Jefferson held his breath and willed himself to lie even flatter on the ground as the Jeep Cherokee stopped within two feet of where he hid among the desert brush.
In the past seven hours he had traveled just a little over a mile past the restricted perimeter of the highly secretive military base located at Groom Lake, Nevada. A place more commonly referred to as Area 51.
Jefferson stayed silent as two guards, each wearing olive drab camo pants and desert beige t-shirts, stepped out of the Cherokee.
“We’ve been watching this area for over an hour. I keep telling you, it musta been a rabbit or something that triggered the motion sensors.”
“All the same, I want to check it.”
“Suit yourself. There’s nothing out here.”
The first guard lit up a cigarette to prove he was convinced that nothing was out here as he watched his partner inspect the motion sensor sticking several inches out of the ground thirty feet from the Cherokee.
Jackson timed his movements with the footsteps of the guard to mask his own sounds as he slid under the Jeep Cherokee.
He removed the electro-magnetic handholds from the front pocket of his jacket and silently stuck them on the reinforced metallic undercarriage of the four wheel drive SUV. Jackson had lifted himself clear of the ground before the guards climbed back into the Jeep and the engine roared to life.
#
Edison paced back and forth in front of the twenty foot long table that was strewn with maps, floor plans, and Google Earth printouts.
He paused briefly every time he arrived at the far end of the table to pick up his iPhone and see if he had somehow managed to miss any calls in the last thirty seconds.
Edison put the iPhone back down and started his trek again down the long table at the center of the warehouse.
Harold couldn’t take it anymore.
“Would you please stop pacing around, I’m getting dizzy.”
“What if he’s been caught?”
“We’d never know if he got caught. The best we can do is go about our business and if he ever contacts us, deal with what he has to say then.”
Edison stopped pacing.
“What do you mean if?”
“We paid that soldier boy a half million dollar advance to break into Area 51 and get proof that the government is covering up aliens. What makes you think he’s not sitting on some beach in Tahiti right now sipping a Mojito?”
“Because we’ll give him another five-hundred thousand dollars when he finishes the job.”
“Your hoping that he doesn’t think half a million is enough.”
“I’m hoping we finally get proof that the U.S. government has been lying to us all this time.”
#
Jackson lowered himself to the cold cement floor of the underground garage deep inside Area 51. He had hoped that the team that investigated the motion sensor he triggered would be nearing the end of its shift.
No such luck.
Jackson clung to the underside of the Cherokee and got dust in places dust didn’t belong during the four hours it took for the patrol vehicle to return to base.
He pulled out the Las Vegas casino napkin from his vest pocket and studied the hand drawn map that had cost him fifty thousand dollars.
The retired guard who had drawn this map insisted that there were no aliens.

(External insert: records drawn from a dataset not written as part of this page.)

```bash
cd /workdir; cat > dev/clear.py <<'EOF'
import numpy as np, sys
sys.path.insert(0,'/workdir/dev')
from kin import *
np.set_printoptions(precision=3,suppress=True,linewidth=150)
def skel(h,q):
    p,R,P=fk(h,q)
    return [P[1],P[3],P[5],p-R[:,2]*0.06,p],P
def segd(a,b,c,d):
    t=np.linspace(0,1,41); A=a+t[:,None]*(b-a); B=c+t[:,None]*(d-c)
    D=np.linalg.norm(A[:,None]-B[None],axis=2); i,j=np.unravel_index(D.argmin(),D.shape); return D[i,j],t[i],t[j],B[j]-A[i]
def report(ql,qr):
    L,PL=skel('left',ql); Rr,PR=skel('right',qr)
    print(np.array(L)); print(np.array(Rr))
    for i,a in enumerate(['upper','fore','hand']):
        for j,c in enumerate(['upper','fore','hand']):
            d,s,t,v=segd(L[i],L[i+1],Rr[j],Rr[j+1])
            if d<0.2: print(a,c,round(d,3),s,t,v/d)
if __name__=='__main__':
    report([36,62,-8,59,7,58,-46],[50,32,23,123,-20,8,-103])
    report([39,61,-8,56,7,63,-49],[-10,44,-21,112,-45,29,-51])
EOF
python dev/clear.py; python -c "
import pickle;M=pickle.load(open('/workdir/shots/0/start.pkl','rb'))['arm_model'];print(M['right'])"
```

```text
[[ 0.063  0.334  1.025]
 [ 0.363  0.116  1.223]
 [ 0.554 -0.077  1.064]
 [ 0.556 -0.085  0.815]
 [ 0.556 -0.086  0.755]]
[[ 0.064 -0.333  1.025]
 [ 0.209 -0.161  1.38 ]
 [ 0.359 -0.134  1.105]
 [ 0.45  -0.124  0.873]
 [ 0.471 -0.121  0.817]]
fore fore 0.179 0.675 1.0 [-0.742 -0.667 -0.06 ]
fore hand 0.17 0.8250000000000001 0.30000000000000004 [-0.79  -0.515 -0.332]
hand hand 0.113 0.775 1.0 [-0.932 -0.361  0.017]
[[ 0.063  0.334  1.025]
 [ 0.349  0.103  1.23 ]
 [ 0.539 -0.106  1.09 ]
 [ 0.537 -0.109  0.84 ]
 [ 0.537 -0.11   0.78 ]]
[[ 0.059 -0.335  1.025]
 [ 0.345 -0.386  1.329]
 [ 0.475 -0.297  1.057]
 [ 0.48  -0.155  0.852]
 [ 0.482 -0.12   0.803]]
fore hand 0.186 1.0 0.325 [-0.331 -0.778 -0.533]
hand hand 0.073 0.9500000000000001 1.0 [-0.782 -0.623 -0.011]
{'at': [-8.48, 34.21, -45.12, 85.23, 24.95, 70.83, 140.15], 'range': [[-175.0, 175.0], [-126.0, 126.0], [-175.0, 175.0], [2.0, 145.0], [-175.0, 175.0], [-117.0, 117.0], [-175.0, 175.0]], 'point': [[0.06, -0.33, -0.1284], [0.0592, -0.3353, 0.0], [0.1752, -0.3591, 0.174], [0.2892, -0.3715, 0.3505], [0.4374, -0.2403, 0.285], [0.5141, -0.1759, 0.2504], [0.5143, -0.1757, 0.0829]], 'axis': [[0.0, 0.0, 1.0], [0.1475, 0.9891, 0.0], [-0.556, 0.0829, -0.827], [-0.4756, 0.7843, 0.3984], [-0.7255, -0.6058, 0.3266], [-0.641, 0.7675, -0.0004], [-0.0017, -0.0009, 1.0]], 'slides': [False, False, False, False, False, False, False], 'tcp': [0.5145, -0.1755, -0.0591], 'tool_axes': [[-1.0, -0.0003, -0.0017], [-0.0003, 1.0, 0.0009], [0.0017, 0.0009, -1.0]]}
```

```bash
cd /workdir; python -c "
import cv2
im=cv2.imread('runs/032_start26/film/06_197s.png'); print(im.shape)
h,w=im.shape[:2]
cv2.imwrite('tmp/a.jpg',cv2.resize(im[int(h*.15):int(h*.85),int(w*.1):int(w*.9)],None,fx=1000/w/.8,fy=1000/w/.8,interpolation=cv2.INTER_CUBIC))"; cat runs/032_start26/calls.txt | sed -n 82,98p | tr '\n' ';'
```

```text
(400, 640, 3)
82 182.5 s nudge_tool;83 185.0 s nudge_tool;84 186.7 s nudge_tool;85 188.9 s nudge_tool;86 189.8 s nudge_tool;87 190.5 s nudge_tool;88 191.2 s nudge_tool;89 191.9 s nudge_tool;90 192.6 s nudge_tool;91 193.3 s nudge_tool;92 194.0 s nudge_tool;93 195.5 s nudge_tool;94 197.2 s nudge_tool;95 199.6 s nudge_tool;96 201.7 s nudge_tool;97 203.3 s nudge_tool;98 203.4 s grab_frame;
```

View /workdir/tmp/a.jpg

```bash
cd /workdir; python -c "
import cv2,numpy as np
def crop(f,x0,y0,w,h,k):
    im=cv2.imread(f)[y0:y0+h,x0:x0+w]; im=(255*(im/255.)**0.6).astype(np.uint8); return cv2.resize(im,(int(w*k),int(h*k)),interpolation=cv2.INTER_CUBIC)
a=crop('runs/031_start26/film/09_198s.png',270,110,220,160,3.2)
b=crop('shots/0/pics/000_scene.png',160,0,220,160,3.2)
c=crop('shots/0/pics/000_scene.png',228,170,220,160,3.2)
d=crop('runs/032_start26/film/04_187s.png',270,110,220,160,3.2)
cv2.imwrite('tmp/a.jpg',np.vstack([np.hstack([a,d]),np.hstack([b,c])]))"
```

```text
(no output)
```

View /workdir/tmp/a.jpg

But for fifty thousand dollars in cash, he was willing to draw the base and mark the most likely places that the government would hide the important stuff.
#
Of course the iPhone would ring when Edison was at the other end of the twenty foot table.
It still only managed to ring twice before he answered it in speakerphone mode so both he and Harold could listen.
“Did you get it?”
“Before we go any further, I want to confirm that we agreed on a million dollars no matter what I found.”
“I told you in the beginning. We are not crazy. I want proof of whatever is being kept at Area 51.”
“Even if it meant no alien spacecraft?”
Edison’s shoulders dropped.
“You didn’t find anything.”
“I didn’t find aliens, but I took plenty of pictures like you asked me to.”
“Well then, what did you find?”
“I’m sending you the files now. But I found nothing but old planes and what looked like a maximum security prison.”
“Hold on, the files are coming through now.”
Harold scanned through the pictures quickly.
“He’s right. There’s nothing but a bunch of people in orange jumpsuits and old planes.”
Edison nearly dropped the phone.
“Go back to that last picture. What’s that look like to you?”
Harold stared for a moment.
“Some old decommissioned commercial airliner.”
Edison pointed to the edge of the screen.
“Zoom in on the back of the plane. Do those numbers look familiar to you?”
Harold sat back in his chair.
“Oh my god!”
“Go back to the pictures of the inmates.”
Harold clicked on several pictures until he stopped on one in sharp focus. He slid over to another computer and called up a 9/11 memorial site, quickly scanning through pictures of the passengers on all four fated flights.
“I don’t believe it.”
“He’s ten years older, but that is definitely one of the passengers.”
Edison put the phone back to his ear.
“Jackson, How man planes total were there?”
“Four.”
“Were any of the planes you found damaged?”
“None of them, why.”
“Because you just sent me a picture of a plane that millions watched crash into the south tower of the World Trade Center.”
Edison looked at Harold. Their silent exchange settled what they both knew needed to be done.
“Jackson, how much for a rescue operation?”